Multiple employees — the EMP201 reconciliation at tax year end becomes more complex. Your PAYE calculations must be accurate to the cent. Employer PAYE accounts audited by SARS after submission.
If your payroll is approaching meaningful complexity (five or more employees, overtime, shift differentials, commission structures), purpose-built payroll software or a payroll bureau service is more cost-effective than managing it manually.
What Growth Looks Like With This Framework
A practical growth path for an SMME adding headcount in 2026:
- Month 1 to 3: Outsource the function to test whether it is really needed and at what capacity
- Month 4 to 6: If established, scope the role properly — what exactly should a permanent person do, and what does competent performance look like?
- Month 7: Hire. With a proper scope and probation management plan. Budget the full cost, not the salary.
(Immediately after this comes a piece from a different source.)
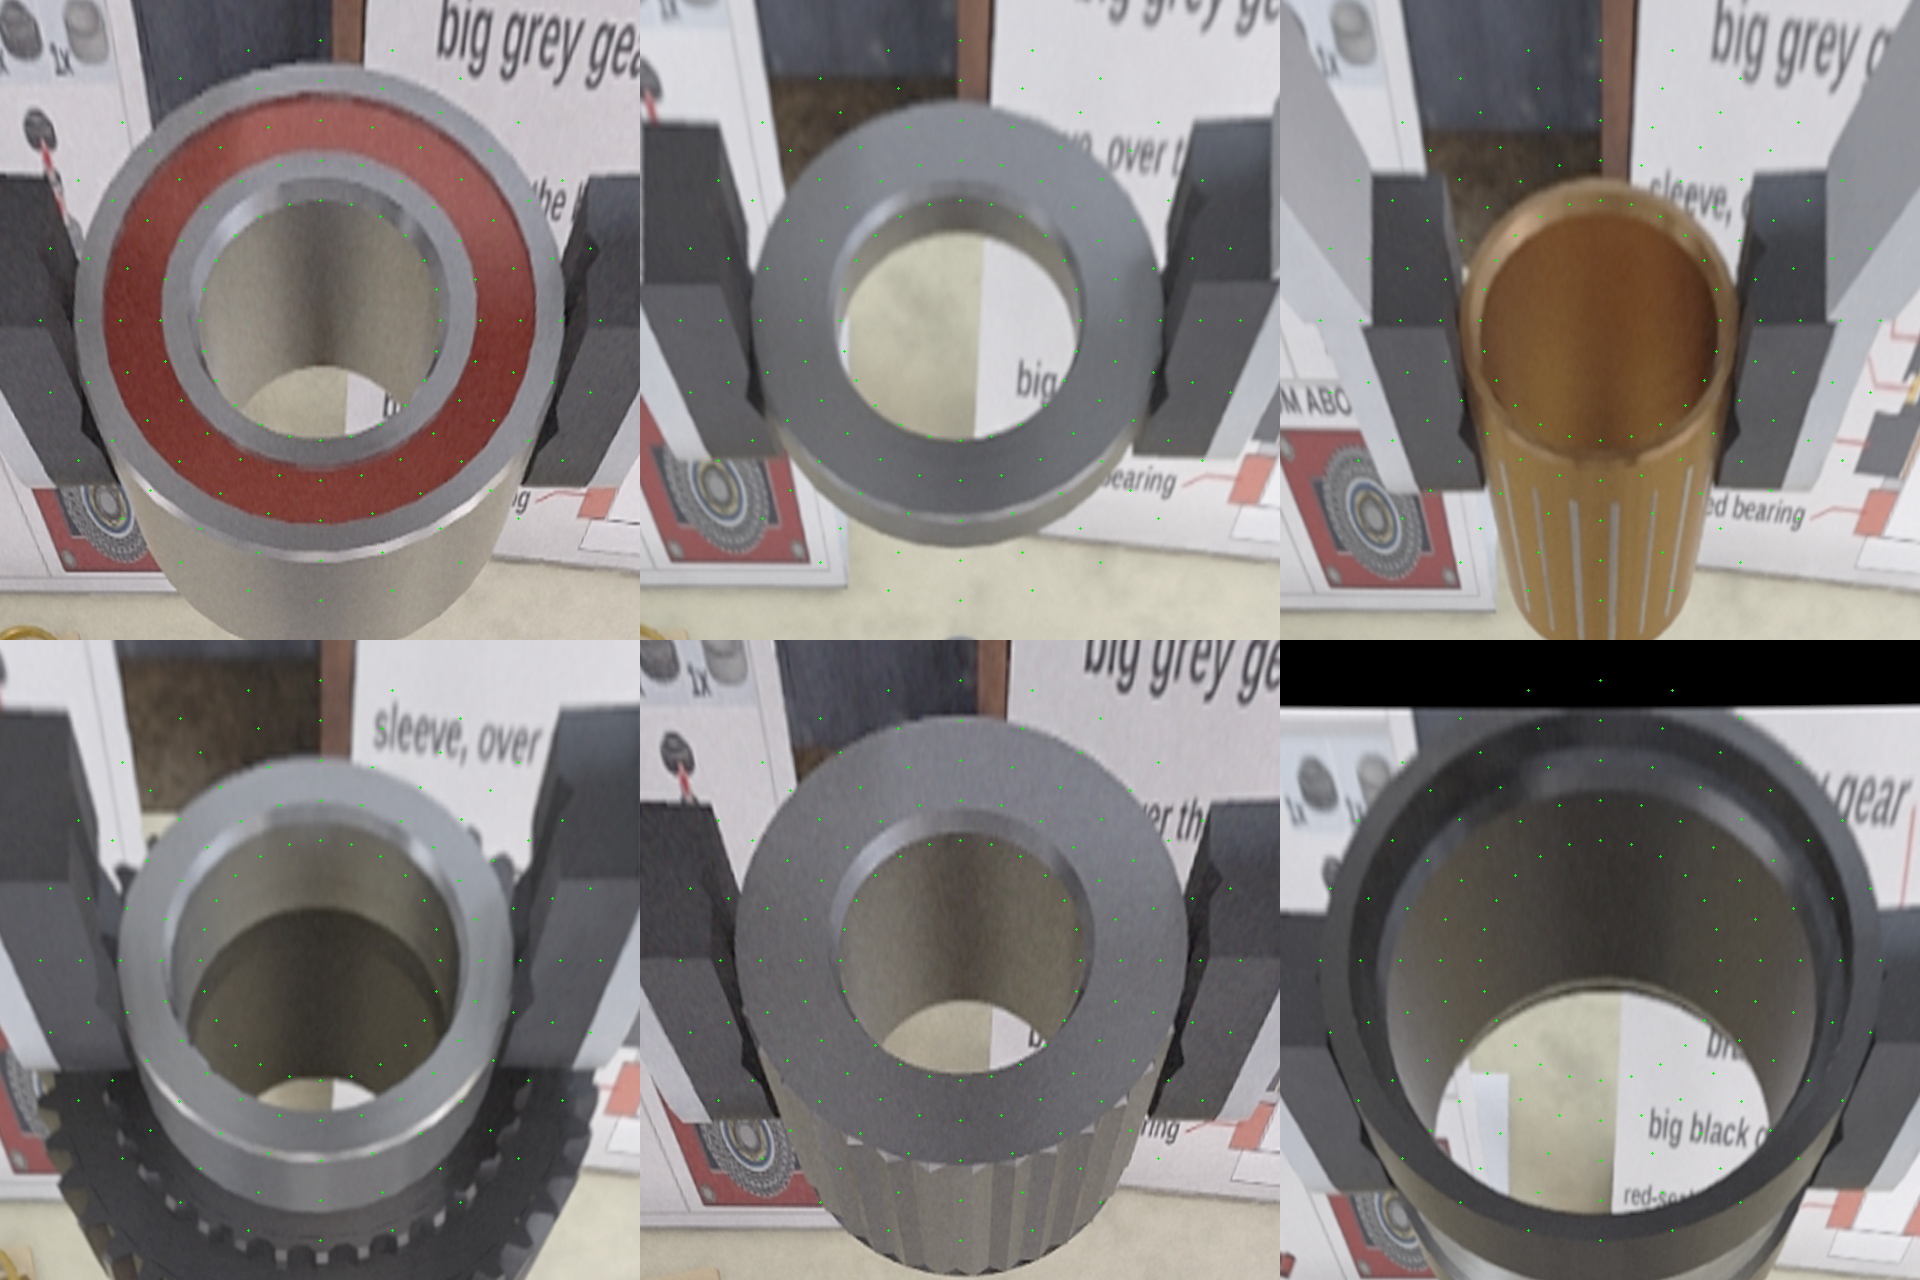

- Ongoing: As payroll grows, review the SDL threshold, PAYE compliance, leave accruals, and annual payroll cost as a percentage of gross revenue. A sustainable benchmark is that total payroll cost (including all contributions) should not exceed 40 to 50% of gross revenue for most service-based SMMEs.
How Money Manager Helps
Use the SA Cost Modeller to build the full employment cost for any hire you are considering. Input the gross salary and see the total employer cost including all mandatory contributions, leave provisioning, and equipment. Compare it against the outsourcing alternative cost-per-output to make the decision on numbers, not intuition.
Disclaimer: Labour law and SARS requirements cited reflect the position as of March 2026. Employment decisions have legal and tax implications — consult a labour attorney and registered tax practitioner for advice specific to your business.